“Remember
that you are dust, and to dust you shall return.” These words are spoken during the Imposition
of Ashes at the Ash Wednesday Divine Service as Lent begins. The words are drawn from Genesis 3:19 in
which God said to Adam, “By the sweat of your face you
shall eat bread, till you return to the ground, for out of it you were taken;
for you are dust, and to dust you shall return.” The sin of Adam and Eve brought death. St. Paul told the Romans, “Therefore,
just as sin came into the world through one man, and death through sin, and so
death spread to all men because all sinned” (Romans 5:12). As the children of Adam and Eve, sin has been
passed on to all of us. We are born in sin, and in this life we
commit sin. There can be only one outcome, for as Paul stated, “For the wages
of sin is death” (Romans 6:23).
We come to Ash Wednesday and
the start of Lent as repentant sinners.
We confess our sin and we know that it produces the death that we
deserve. For this reason too, ashes are
used on Ash Wednesday. In the biblical
world, ashes were sign of repentance and lamentation. Jesus said, “"Woe to you, Chorazin! Woe to you, Bethsaida! For if
the mighty works done in you had been done in Tyre and Sidon, they would have
repented long ago in sackcloth and ashes”
(Matthew 11:21).
We begin Lent confessing
that we are sinners who will die because of sin. This is an admission steeped in
humility. We have offended the holy God,
and King David’s words are true for us: “Against
you, you only, have I sinned and done what is evil in your sight, so that you
may be justified in your words and blameless in your judgment” (Psalm
51:4). Our sin has earned us death, and
there is nothing that we can do to change this fact.
We begin Lent in repentant
humility. But we also begin it in hope,
for Lent is a season that prepares us for Holy Week and Easter. The apostle Paul wrote that “the wages of
sins is death,” yet then he went on to add, “but
the free gift of God is eternal life in Christ Jesus our Lord” (Romans
6:23). He described how sin entered into
the world through Adam and passed on to all of us, but then later in the same
chapter he wrote, “Therefore,
as one trespass led to condemnation for all men, so one act of righteousness
leads to justification and life for all men. For as by the one man's
disobedience the many were made sinners, so by the one man's obedience the many
will be made righteous” (Rom 5:18-19).
Adam brought death, but Paul told the Corinthians: “For
as by a man came death, by a man has come also the resurrection of the dead.
For as in Adam all die, so also in Christ shall all be made alive. But each in
his own order: Christ the firstfruits, then at his coming those who belong to
Christ” (1 Corinthians 15:21-23).
Lent begins
with ashes, but it prepares us for water.
In humility we confess our sin as we prepare for Holy Week, for on Good
Friday we will see Jesus offer Himself on the cross as the ransom for many
(Matthew 20:28) – as the ransom for us.
We will see that, “in Christ God was reconciling the world to himself,
not counting their trespasses against them” (2 Corinthians 5:19).
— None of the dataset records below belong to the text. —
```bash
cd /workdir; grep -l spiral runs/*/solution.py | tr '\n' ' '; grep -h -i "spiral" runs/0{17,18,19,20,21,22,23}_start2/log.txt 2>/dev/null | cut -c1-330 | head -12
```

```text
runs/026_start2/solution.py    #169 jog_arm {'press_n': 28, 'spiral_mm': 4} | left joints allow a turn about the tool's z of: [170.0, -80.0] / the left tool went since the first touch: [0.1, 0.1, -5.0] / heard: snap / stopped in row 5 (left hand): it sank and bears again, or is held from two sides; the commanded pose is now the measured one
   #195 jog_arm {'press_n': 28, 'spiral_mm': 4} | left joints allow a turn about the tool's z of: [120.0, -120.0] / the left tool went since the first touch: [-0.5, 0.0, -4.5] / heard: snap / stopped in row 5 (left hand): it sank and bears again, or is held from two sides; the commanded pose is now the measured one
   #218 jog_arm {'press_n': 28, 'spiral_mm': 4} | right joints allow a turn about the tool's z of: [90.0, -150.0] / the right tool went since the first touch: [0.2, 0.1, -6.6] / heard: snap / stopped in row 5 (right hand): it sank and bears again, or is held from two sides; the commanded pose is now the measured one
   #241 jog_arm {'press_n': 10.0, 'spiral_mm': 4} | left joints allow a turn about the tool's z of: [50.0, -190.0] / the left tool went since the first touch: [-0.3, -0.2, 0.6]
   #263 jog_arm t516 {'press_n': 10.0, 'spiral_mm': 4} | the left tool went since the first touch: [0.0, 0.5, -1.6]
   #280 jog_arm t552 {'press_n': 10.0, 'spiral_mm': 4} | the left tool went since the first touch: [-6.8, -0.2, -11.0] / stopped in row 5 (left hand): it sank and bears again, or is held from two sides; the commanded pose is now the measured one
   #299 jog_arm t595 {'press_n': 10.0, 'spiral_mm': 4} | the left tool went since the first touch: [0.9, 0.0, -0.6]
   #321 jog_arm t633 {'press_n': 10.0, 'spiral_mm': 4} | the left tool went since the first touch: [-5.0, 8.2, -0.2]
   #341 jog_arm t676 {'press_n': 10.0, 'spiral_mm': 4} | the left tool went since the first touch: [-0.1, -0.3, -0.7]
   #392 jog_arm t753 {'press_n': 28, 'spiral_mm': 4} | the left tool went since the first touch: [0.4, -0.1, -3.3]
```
Instead, Jesus Christ received God’s judgment
against our sin. As the apostle Paul went
on to say, “For our sake he made him to be sin who knew no sin, so that in him
we might become the righteousness of God” (2 Corinthians 5:21).
Jesus Christ
died for us and was buried. At the Vigil
of Easter we return in faith to what happened in our own baptism. St. Paul wrote, “Do you not know that all of
us who have been baptized into Christ Jesus were baptized into his death? We
were buried therefore with him by baptism into death, in order that, just as
Christ was raised from the dead by the glory of the Father, we too might walk
in newness of life” (Romans 6:3-4).
Through our baptism we have shared in Jesus’ saving death for us – we
have been buried with him.
Yet the Vigil
of Easter is the first service of the Feast of the Resurrection of Our
Lord. Jesus died, but on the third day
he rose from the dead. And because we
have shared in the saving death of the risen
Lord we know that we will too. Paul went on to say about bapitsm, “For
if we have been united with him in a death like his, we shall certainly be
united with him in a resurrection like his” (Romans 6:5). In the movement from Ash Wednesday to the
Vigil of Easter we once again pass from ash to water; from sin to forgiveness;
from death to life. While in the struggle against sin we continue to have need
to repent, our baptism assures faith that forgiveness and life – resurrection
life – can never be taken away from us.